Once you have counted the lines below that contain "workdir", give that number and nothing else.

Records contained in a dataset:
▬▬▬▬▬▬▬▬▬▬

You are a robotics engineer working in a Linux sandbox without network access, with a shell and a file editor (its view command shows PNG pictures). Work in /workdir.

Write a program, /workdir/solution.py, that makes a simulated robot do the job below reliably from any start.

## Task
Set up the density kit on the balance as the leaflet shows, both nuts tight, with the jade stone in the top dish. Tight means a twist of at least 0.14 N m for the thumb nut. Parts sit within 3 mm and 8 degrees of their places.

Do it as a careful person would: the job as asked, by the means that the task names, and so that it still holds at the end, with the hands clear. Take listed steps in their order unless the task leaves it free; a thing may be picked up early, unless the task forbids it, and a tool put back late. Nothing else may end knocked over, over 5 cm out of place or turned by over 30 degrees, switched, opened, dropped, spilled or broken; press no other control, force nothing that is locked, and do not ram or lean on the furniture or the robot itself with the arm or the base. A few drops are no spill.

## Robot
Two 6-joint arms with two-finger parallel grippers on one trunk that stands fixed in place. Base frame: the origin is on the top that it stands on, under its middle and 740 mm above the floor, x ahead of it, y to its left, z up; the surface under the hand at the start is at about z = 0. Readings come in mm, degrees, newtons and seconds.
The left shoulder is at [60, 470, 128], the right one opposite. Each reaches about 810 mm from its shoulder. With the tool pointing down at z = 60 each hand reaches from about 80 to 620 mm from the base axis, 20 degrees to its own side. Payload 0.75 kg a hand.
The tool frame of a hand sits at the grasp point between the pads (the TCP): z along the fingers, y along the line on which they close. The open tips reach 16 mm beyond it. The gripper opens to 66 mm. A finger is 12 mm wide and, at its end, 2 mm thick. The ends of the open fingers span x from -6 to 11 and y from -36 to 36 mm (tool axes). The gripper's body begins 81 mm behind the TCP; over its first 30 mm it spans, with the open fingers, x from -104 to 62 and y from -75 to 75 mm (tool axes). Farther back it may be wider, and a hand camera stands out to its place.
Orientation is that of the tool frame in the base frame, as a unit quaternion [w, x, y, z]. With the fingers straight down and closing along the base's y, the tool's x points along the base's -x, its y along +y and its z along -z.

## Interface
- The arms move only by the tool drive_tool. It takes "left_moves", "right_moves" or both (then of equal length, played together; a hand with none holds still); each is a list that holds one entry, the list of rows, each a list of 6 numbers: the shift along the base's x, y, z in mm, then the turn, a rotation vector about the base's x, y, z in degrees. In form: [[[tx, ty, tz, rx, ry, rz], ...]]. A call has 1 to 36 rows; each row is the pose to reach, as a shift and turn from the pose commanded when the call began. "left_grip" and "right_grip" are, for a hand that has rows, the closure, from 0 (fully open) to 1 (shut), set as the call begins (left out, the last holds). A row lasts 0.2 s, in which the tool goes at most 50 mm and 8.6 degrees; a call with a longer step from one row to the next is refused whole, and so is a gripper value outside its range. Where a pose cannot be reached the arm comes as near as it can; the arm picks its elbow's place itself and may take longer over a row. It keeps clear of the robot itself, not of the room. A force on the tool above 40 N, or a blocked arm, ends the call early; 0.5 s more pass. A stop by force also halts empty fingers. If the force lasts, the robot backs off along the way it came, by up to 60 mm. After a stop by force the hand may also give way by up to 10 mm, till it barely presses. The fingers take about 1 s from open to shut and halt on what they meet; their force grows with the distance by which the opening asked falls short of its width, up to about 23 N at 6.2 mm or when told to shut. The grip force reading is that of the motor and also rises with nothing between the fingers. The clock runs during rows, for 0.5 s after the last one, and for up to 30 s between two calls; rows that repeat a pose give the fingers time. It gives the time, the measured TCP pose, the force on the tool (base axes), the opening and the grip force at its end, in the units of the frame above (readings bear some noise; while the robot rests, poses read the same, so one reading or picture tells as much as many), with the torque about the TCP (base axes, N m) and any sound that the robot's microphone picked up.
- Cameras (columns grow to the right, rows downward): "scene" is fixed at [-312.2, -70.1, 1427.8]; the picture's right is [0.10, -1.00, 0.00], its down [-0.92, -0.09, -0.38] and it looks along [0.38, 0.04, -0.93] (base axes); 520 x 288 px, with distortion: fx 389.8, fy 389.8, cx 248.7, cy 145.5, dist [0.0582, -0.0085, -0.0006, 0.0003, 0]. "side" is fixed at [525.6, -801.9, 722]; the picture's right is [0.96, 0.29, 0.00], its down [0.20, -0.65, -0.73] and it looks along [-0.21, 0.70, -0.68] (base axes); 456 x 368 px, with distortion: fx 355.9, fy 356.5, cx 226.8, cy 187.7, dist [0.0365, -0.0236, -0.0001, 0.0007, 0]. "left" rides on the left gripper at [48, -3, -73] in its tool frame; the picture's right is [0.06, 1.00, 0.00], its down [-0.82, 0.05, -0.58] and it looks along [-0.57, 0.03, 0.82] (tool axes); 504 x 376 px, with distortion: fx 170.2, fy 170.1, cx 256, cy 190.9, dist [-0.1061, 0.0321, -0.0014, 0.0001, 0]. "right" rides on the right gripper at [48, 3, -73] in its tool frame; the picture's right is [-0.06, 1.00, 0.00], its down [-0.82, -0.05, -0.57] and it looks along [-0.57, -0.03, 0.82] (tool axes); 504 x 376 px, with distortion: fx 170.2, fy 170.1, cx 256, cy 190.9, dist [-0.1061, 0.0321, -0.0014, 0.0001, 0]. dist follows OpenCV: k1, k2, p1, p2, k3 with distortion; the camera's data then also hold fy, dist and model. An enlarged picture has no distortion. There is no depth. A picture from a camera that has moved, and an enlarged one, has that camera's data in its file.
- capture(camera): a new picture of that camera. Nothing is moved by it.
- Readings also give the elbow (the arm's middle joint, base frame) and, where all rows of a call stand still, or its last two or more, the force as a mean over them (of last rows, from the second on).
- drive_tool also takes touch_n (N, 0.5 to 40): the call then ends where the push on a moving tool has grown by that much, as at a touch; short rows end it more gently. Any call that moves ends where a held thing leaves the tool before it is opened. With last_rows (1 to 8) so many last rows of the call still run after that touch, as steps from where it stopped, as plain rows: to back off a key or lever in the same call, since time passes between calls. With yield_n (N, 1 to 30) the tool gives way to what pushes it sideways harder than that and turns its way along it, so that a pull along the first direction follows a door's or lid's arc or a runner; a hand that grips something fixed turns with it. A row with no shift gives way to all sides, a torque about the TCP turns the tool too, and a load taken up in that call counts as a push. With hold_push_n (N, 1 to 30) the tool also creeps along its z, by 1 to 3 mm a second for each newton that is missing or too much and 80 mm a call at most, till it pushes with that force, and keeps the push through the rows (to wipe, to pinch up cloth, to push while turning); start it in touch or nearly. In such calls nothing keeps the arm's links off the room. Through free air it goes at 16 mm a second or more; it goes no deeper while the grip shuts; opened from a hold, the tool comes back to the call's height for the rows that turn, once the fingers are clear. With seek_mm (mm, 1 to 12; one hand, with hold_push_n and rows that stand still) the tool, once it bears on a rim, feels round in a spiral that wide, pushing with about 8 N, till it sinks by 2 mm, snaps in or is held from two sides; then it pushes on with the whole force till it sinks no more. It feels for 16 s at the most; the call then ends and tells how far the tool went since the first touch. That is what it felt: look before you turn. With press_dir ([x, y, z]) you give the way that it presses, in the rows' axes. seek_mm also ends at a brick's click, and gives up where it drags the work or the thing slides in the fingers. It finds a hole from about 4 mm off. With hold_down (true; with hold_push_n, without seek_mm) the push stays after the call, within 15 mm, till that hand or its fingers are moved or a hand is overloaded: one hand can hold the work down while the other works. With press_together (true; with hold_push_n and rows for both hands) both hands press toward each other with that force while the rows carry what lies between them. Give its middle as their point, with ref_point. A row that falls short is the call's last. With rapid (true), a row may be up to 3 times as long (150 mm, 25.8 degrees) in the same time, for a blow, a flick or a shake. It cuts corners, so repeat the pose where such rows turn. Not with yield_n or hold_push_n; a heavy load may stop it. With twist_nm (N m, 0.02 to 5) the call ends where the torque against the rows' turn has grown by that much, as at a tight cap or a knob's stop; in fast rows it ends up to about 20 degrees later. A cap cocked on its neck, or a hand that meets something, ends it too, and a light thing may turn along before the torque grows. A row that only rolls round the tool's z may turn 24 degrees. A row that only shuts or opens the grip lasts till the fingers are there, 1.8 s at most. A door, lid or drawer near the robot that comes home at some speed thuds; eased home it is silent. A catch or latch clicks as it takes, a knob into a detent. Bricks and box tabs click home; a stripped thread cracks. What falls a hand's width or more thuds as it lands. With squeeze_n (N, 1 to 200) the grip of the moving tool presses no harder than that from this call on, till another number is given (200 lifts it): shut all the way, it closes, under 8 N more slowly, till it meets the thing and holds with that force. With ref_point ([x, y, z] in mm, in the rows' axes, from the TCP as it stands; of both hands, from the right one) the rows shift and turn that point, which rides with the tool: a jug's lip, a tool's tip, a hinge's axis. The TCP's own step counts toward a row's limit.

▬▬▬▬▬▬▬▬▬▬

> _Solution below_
2